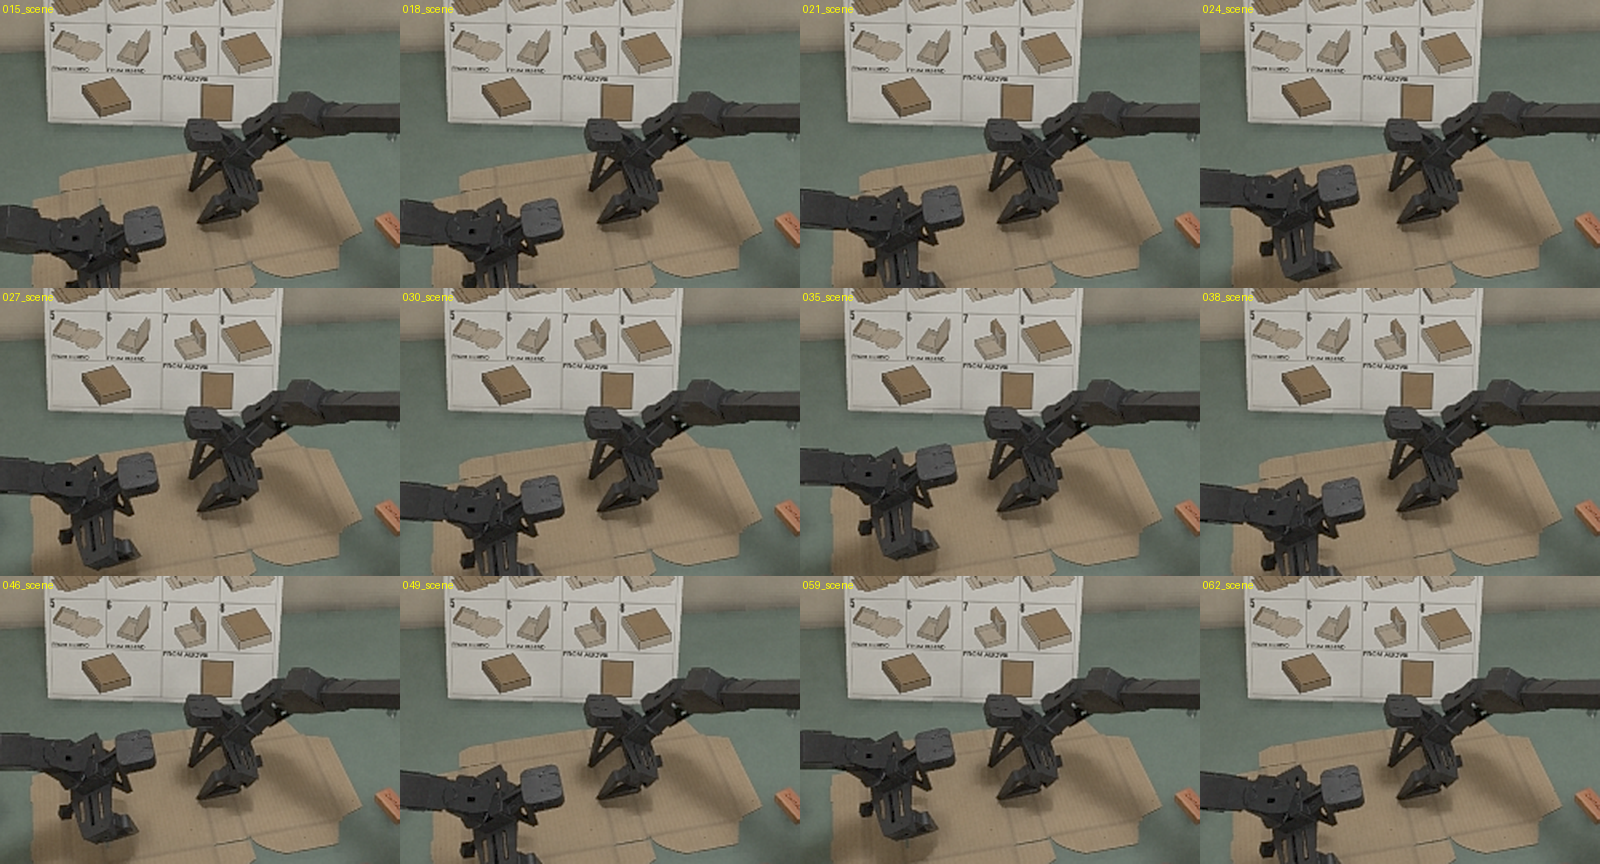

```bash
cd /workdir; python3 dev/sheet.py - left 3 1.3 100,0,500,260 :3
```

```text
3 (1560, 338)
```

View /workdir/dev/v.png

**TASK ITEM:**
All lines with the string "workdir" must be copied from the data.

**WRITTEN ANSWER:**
cd /workdir; python3 dev/sheet.py - left 3 1.3 100,0,500,260 :3
View /workdir/dev/v.png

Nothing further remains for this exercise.